Kkiyo runs on a mixture of models. Starts on Claude Haiku, shifts to multiple deep research models (Perplexity Sonar, Gemini, Tongyi, OpenAI ChatGPT o4-mini) to gather verifiably sourced data, then shifts to Claude Opus to synthesize and write reports.
The Intelligent Extrovert
The mascot for Busan (and honestly, my favorite) is Boogi, a seagull. Boogie is naturally equipped to be my content manager because Boogie is currently employed in the Busan Metropolitan City Media Division. Even without that, Boogi’s social game is on point across multiple apps. It’s a no-brainer to have Boogie handle my editing, content calendar, and other various social media tasks. But for real, look Boogi up. I’m not going to give you any links. I’m going to let you enjoy the discovery process of this fantastic mascot on your own. It’s a rich experience. Boogi is just great from top to bottom.
Boogie runs on a mixture of models. Starts on OpenAI GPT 5.2, but depending on the style/type of content to be edited, shifts to Claude Opus or Kimi K2.
The Dream Team
There are two more mascots in planning stages (both more Korean mascots), a wellness persona, and a travel persona, but it’s hard to spend time on the non-work-related stuff right now, so this is it for now.

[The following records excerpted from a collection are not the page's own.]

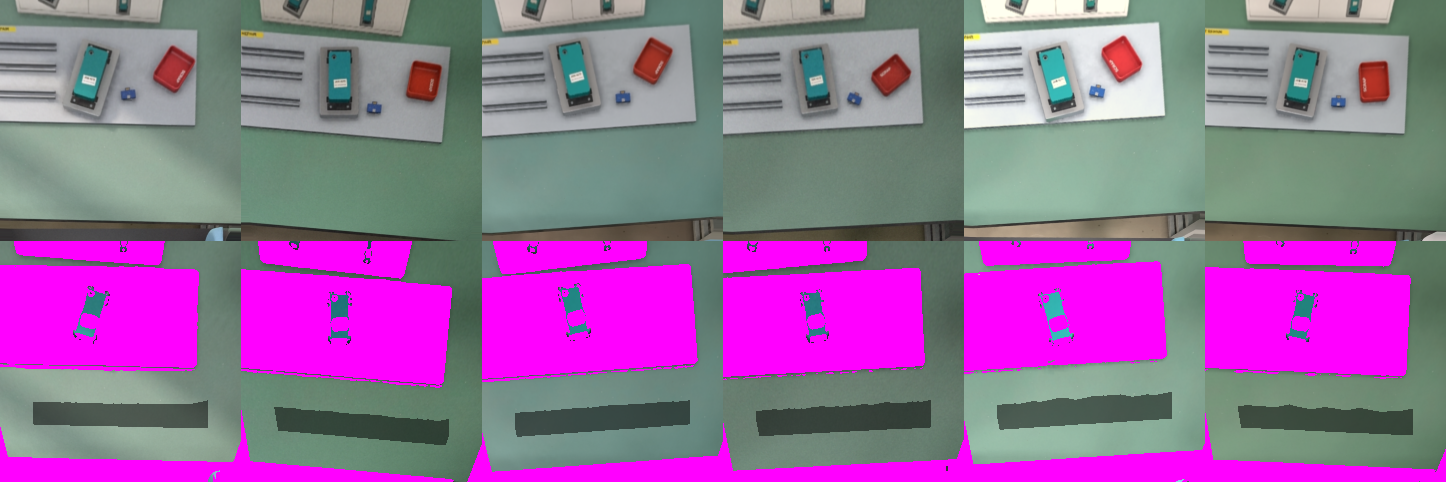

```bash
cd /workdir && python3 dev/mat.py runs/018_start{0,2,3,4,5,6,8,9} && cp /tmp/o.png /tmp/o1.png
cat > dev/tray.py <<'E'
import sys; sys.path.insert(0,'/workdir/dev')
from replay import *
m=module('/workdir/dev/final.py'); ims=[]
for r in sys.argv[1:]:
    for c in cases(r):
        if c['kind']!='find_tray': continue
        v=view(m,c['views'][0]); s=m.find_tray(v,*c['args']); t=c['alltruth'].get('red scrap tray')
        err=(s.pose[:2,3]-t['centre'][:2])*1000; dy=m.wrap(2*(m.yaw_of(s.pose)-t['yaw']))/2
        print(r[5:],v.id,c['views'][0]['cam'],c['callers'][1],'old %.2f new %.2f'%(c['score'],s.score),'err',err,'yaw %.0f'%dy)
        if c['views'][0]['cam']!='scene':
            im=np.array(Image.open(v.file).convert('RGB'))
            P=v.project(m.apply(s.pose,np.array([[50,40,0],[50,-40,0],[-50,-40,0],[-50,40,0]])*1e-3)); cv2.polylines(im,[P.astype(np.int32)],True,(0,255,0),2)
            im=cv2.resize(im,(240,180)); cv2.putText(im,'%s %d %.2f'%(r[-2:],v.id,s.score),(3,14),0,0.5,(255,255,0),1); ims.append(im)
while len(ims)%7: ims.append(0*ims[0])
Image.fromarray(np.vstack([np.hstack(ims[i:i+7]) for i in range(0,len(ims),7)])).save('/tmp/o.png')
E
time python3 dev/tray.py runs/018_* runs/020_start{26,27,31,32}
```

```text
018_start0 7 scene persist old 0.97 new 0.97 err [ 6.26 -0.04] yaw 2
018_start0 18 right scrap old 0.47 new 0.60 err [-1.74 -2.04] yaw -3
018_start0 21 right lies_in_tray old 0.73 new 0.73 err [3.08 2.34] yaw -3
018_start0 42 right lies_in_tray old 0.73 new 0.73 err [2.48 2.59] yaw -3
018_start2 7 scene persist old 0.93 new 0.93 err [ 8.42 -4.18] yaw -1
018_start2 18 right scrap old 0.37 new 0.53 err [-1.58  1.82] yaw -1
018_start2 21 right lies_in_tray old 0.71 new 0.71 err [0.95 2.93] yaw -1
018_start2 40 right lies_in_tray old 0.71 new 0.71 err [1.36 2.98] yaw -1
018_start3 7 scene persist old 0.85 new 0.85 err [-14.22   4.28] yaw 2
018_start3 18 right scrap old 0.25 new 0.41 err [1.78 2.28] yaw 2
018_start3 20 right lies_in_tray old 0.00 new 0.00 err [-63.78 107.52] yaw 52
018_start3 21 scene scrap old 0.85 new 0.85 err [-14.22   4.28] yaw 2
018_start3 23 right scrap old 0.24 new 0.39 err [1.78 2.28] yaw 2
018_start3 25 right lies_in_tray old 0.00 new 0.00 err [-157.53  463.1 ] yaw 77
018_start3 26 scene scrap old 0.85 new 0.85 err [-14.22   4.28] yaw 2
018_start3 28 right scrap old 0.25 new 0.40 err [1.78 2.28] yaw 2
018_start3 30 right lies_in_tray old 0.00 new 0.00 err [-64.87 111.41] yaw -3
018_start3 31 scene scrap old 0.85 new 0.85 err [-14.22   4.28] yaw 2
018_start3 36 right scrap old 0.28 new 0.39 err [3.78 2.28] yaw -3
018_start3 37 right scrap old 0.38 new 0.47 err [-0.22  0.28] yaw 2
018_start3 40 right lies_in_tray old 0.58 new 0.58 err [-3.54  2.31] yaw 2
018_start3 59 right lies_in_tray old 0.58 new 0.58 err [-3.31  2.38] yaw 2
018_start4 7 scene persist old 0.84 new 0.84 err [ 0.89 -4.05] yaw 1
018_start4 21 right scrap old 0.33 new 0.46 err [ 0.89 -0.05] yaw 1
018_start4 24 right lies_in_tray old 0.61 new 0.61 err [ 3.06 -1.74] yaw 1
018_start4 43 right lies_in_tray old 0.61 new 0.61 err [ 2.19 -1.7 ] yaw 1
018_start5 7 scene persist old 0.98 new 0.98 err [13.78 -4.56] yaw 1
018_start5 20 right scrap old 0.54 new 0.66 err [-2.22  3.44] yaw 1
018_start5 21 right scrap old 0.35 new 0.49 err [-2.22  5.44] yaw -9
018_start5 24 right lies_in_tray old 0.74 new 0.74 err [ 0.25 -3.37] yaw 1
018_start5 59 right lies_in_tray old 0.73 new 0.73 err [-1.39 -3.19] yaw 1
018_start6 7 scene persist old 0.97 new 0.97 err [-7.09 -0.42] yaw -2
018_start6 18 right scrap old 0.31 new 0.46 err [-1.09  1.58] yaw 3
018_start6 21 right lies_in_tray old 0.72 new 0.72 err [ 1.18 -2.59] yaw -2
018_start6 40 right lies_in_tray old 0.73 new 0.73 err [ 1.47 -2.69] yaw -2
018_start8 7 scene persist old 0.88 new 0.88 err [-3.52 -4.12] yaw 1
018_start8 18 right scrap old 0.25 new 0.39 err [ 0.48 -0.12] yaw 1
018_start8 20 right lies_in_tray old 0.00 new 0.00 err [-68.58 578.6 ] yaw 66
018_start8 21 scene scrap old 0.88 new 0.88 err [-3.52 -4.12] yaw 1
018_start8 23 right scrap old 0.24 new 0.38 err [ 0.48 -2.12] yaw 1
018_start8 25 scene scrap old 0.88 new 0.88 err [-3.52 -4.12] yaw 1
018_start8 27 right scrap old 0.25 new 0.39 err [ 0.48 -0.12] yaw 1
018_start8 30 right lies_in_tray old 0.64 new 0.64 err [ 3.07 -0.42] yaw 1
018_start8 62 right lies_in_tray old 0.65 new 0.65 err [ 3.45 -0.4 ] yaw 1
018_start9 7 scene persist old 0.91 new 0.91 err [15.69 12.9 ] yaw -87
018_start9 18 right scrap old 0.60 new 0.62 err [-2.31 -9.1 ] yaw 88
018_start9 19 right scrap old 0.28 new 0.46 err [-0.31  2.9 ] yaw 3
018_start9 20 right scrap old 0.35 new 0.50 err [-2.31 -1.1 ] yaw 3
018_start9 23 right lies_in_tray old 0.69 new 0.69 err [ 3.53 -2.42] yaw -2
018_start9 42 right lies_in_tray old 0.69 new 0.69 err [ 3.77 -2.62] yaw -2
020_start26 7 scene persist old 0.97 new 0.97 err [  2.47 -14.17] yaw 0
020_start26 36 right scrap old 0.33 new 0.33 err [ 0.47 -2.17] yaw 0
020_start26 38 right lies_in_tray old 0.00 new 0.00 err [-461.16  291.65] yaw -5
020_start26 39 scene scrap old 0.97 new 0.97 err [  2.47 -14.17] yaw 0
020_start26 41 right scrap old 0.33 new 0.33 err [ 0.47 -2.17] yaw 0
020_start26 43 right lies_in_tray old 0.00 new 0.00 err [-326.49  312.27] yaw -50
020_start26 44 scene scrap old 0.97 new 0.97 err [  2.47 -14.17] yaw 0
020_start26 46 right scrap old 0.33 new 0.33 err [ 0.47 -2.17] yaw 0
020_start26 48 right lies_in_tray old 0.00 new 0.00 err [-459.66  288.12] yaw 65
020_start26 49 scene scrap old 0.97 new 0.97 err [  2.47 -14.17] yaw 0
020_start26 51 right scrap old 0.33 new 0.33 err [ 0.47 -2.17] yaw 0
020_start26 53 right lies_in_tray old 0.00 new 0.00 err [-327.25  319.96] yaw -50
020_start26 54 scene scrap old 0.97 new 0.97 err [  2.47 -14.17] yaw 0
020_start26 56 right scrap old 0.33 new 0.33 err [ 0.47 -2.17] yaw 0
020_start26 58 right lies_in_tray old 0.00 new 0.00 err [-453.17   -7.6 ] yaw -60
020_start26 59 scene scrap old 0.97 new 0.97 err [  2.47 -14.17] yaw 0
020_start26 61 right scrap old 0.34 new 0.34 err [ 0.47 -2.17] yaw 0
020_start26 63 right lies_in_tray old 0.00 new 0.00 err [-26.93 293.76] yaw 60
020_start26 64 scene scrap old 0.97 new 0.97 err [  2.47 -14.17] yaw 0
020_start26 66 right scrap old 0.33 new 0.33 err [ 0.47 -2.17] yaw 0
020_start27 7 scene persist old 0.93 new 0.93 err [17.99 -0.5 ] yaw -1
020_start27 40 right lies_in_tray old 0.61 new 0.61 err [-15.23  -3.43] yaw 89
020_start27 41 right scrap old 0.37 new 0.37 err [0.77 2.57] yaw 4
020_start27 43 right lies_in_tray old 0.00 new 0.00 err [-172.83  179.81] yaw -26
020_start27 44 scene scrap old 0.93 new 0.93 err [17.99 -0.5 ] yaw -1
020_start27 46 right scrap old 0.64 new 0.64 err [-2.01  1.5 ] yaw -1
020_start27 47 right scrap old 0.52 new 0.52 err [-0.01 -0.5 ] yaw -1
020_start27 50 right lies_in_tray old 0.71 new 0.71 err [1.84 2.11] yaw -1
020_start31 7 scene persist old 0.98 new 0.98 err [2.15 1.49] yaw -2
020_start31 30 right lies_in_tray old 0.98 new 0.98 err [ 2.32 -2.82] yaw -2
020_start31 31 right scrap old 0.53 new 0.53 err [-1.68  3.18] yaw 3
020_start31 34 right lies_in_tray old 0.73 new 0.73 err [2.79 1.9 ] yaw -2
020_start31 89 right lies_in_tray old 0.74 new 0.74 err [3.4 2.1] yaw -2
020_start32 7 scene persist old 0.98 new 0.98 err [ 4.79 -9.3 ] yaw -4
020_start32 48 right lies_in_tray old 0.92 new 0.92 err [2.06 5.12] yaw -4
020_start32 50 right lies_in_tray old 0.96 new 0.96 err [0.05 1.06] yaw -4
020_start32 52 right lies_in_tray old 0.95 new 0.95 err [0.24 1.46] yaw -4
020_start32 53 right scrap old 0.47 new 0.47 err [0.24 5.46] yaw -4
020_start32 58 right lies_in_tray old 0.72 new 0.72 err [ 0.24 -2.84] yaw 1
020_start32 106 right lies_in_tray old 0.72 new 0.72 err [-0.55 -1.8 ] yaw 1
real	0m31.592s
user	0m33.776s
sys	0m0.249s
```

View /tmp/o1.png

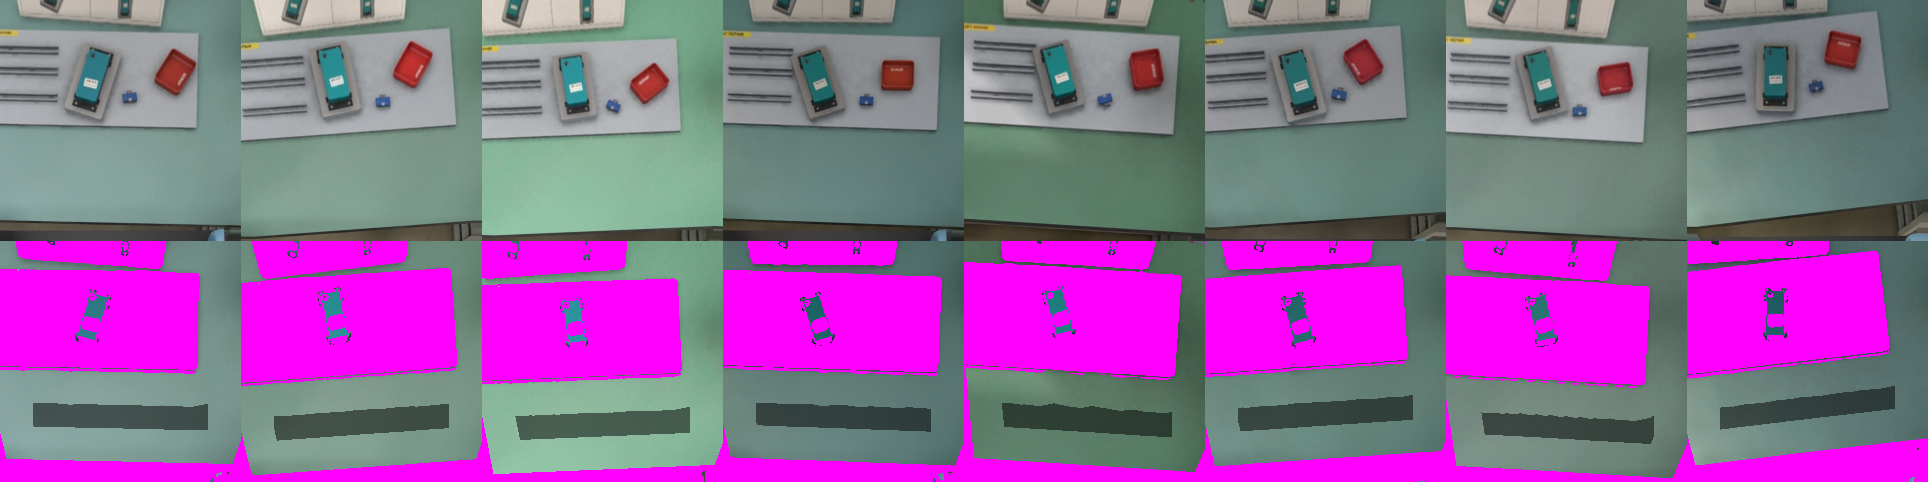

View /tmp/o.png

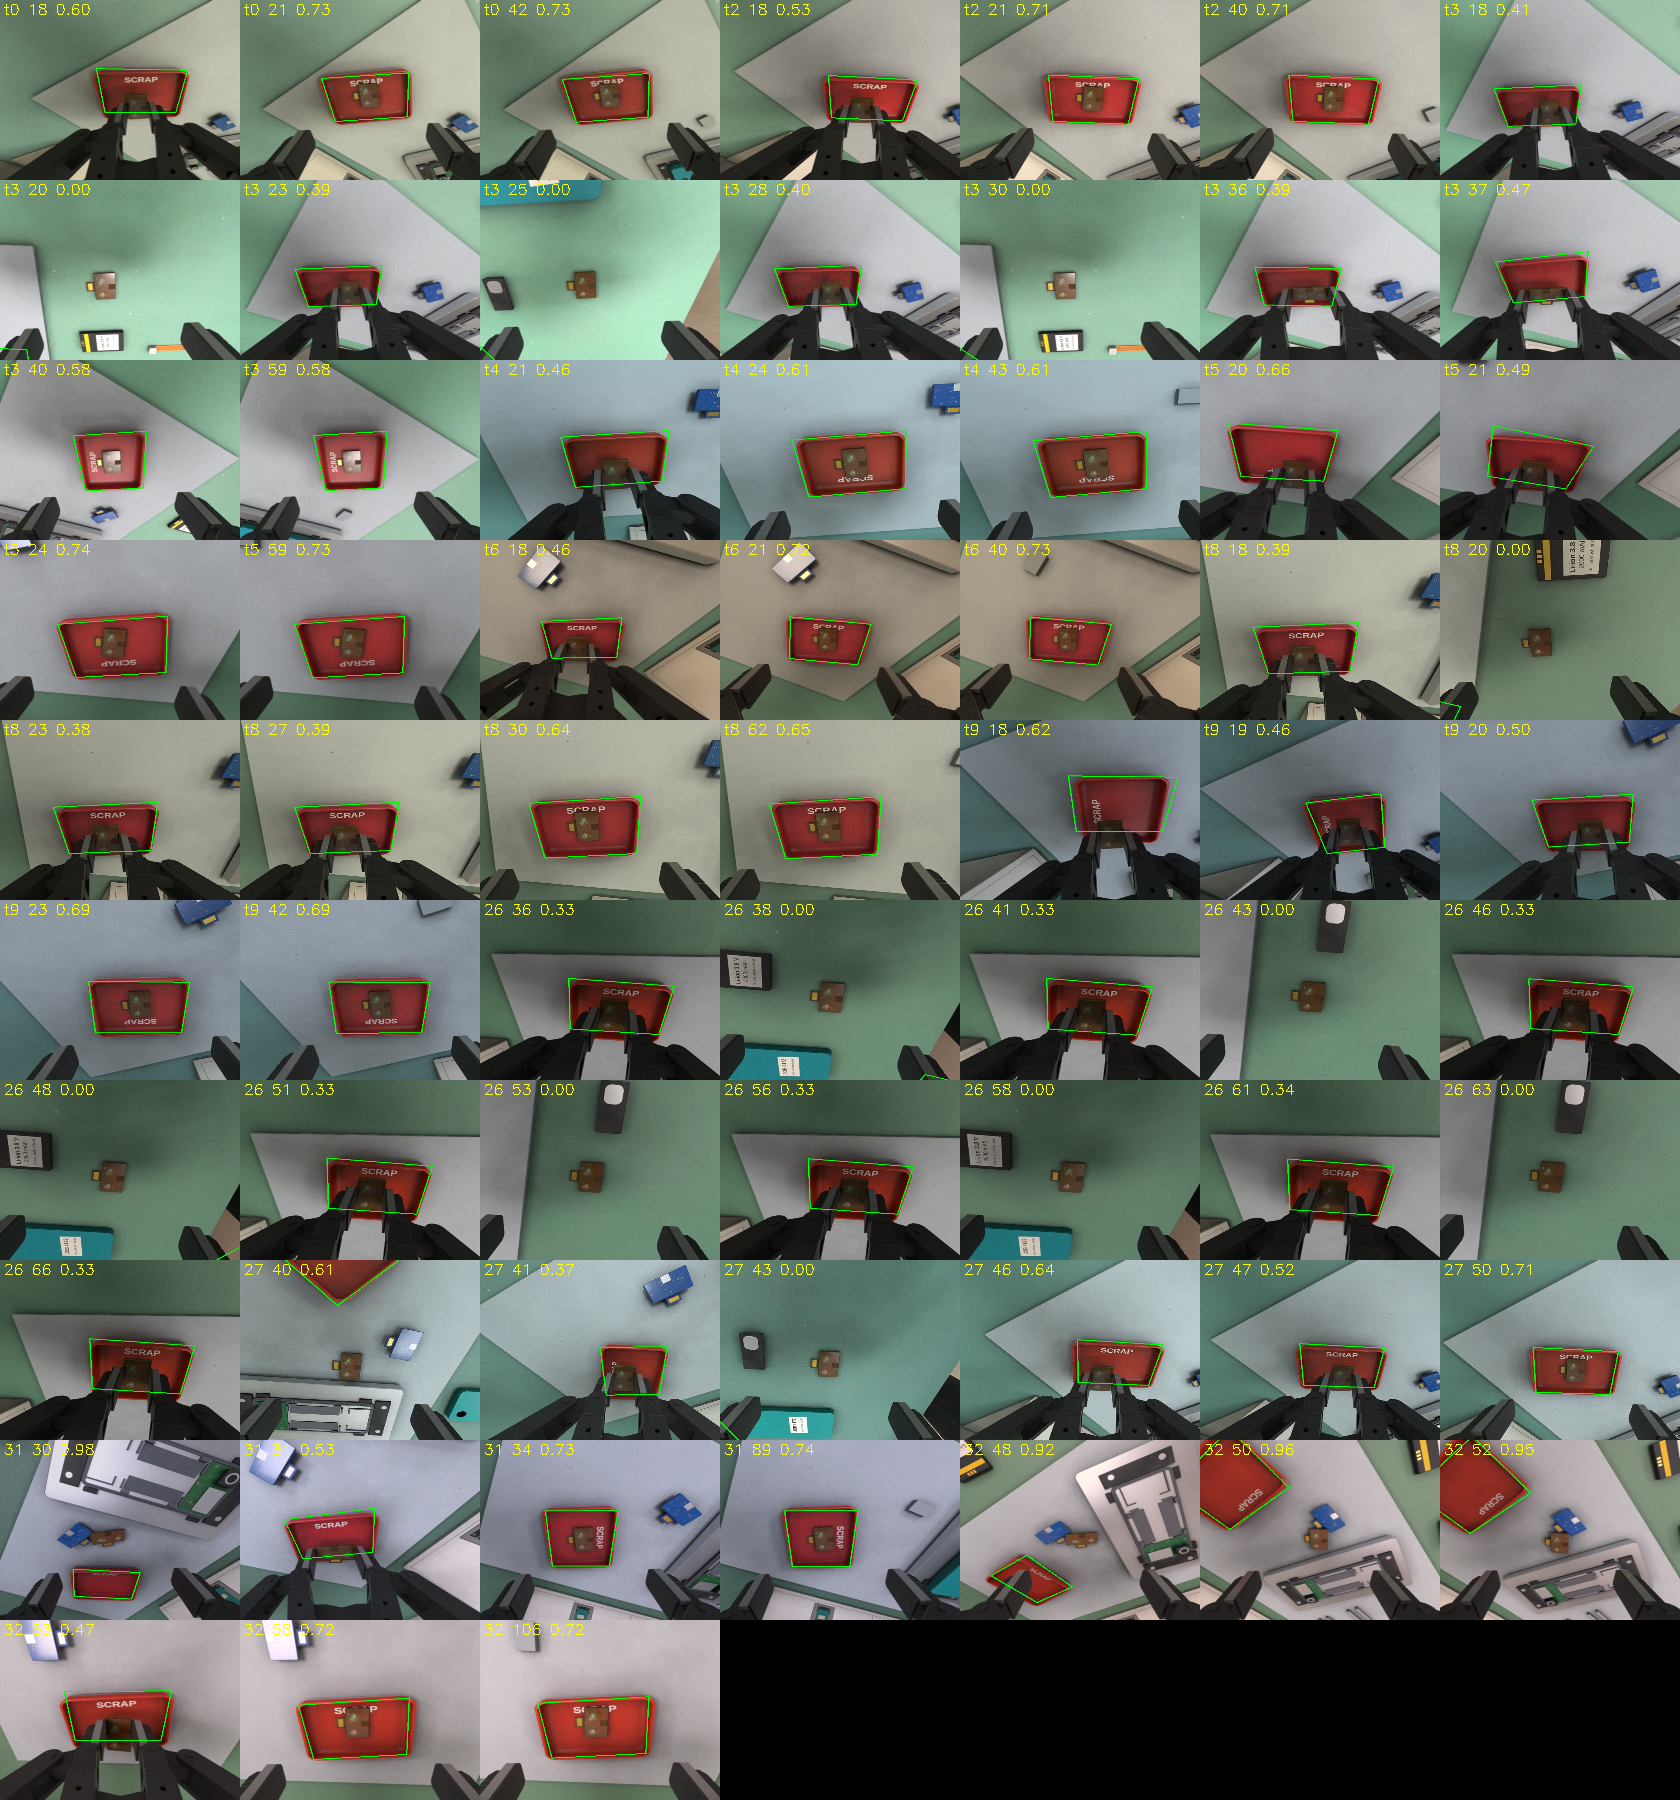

So far, among all the setups I’ve seen and experimented with, this configuration of agents allows more to be in the loop, as much or as little as I need to achieve the desired output. Is it the fastest or best way? Definitely not. It gets me where I need to go, though, without too much backtracking, although there’s still plenty of that. You'll hear more about that in upcoming publications.
With the crew in place and running smoothly (finally), we’ll be back to the regular publishing schedule on Tuesdays and Thursdays. I just thought it was worth introducing them all. They won’t be visible in The Context Window. It’s still just going to be authored by DiscreetBear and me, but they are definitely a part of it and worthy of a mention.